Pakistan's religious minorities continued to face a series of human rights violations and targeted attacks. The country's Christian population face increasing threats to their lives from the Pakistani Taliban, as well as other Muslim extremists, who demand that they convert to Islam. At village level, Christians are also vulnerable to arbitrary arrest and detention, as they have limited access to justice. In one incident, a church in Bannu, NWFP, was vandalized on 11 May 2009. The intruders burned Bibles as well as the altar, and smashed windows and fans. Christians were among those who were displaced by the fighting in Swat, although they mostly chose to go into the provincial capital Peshawar, rather than to the camps.
The violence faced by Christians was not limited to Pakistan's north-west. In August 2009, eight Christians were burnt alive by Muslim extremist groups in Gojra in Punjab province, during violent attacks over rumours that a Qur'an had been desecrated. In a subsequent report, the independent Human Rights Commission of Pakistan stated that the attacks were premeditated and that local officials had been aware of the threat. Following the attack, Prime Minister Yousuf Raza Gilani announced plans to review 'laws detrimental to religious harmony'. However, Pakistan's infamous blasphemy law (clauses 295-B and 295-C of the Penal Code) remains in place and is used as a basis for arresting and detaining members of religious minorities.
A church was burnt down in Punjab's Sialkot district in September 2009, again following rumours that a Qur'an had been desecrated. Also in September, a Christian man was found dead in a jail cell. The Pakistan Christian Congress called on judicial authorities to conduct a full and impartial investigation into the killing. Police said it was suicide, but local Christian clergy said they found torture marks on his body.

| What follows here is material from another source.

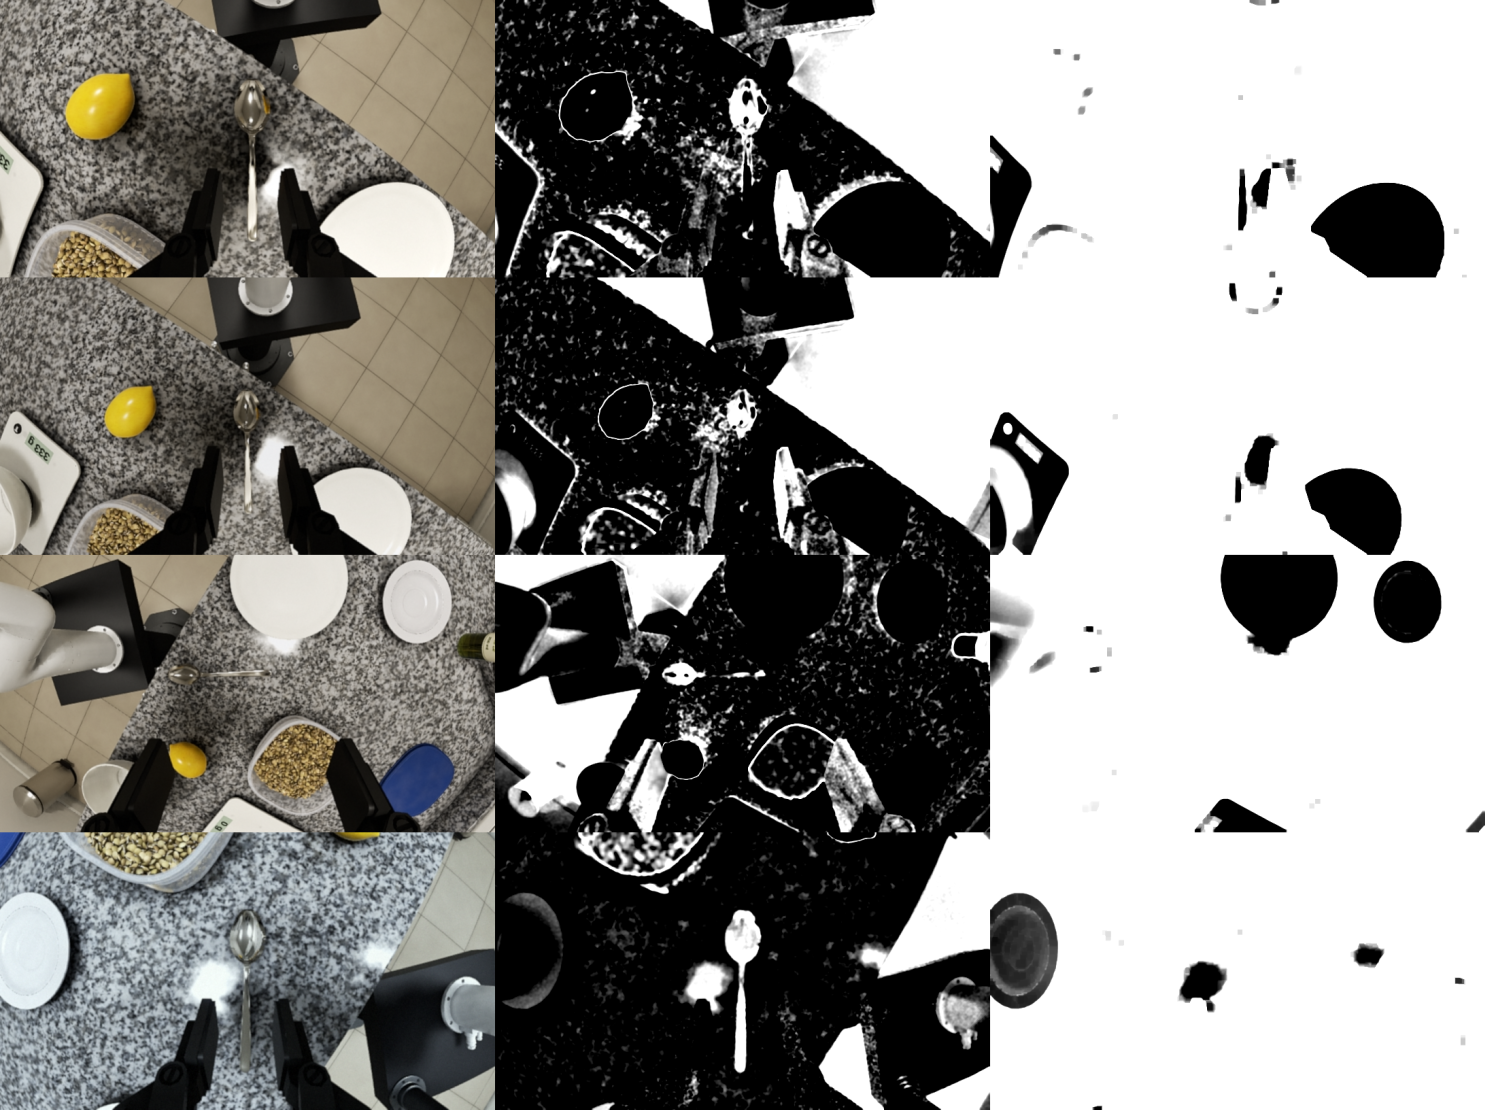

Sections of the Sikh community in Pakistan were harassed and faced economic difficulty over 'jizya', a religious tax imposed by the Taliban in areas controlled by them. The targeting of Sikhs was particularly acute in the Orakzai FATA, MRG's own research found. Taliban demanded jizya from 40 Sikh families living there; they also seized a member of the Sikh community and demanded a ransom. He was released after the Sikh community paid half the amount, before fleeing the area. In the process, the Taliban destroyed 11 Sikh homes.
Pakistan's Shia minority was also targeted during the course of 2009. In February, an explosion at a procession to mark the death of Shia religious leader Imam Hussain in Dera Ismail Khan, NWFP, killed 15 people and injured dozens. Later in the month, at least 25 people were killed and over 150 injured, also in Dera Ismail Khan, at the funeral of a local Shia leader who had been killed by militants the day before. In April, in Chakwal, 22 people were killed and 30 injured in another suicide bombing targeting a Shia religious gathering.
Incidents of forced conversion continued to be reported in Pakistan, often linked to gender-based violence. In April 2009, in Sindh province, a minority minister stated that 18 Hindu women had been forced to convert to Islam. A month later, a Christian woman was abducted, raped and forced to convert to Islam, according to the 2009 USCIRF report.
Unidentified gunmen shot and wounded Pakistan's Religious Affairs Minister, Hamid Saeed Kazmi, in Karachi in September. Kazmi, a cleric and vocal opponent of the Taliban, belongs to the Barelvi sect – moderate adherents of Sufism.